C: unary minus operator behavior with unsigned operands

Yes, 6.2.5c9 is exactly the paragraph that you looked for.

The behavior of the unary minus operator on unsigned operands has nothing to do with whether a machine uses two's-complement arithmetic with signed numbers. Instead, given unsigned int x,y; the statement y=-x; will cause y to receive whatever value it would have to hold to make x+y equal zero. If x is zero, y will likewise be zero. For any other value of x, it will be UINT_MAX-x+1, in which case the arithmetic value of x+y will be UINT_MAX+1+(y-y) which, when assigned to a unsigned integer, will have UINT_MAX+1 subtracted from it, yielding zero.

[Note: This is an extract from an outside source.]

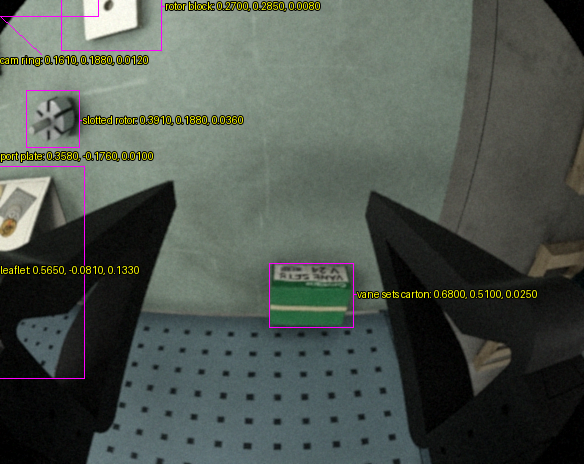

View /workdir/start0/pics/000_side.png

In every implementation I know of, a negative is calculated as two's complement...

int a = 12;
int b = -a;
int c = ~a + 1;
assert(b == c);

...so there is really no physical difference between negative signed and "negative" unsigned integers - the only difference is in how they are interpreted.

So in this example...

unsigned a = 12;
unsigned b = -a;
int c = -a;

...the b and c are going to contain the exact same bits. The only difference is that b is interpreted as 2^32-12 (or 2^64-12), while c is interpreted as "normal" -12.

So, a negative is calculated in the exact same way regardless of "sign-ness", and the casting between unsigned and signed is actually a no-op (and can never cause an overflow in a sense that some bits need to be "cut-off").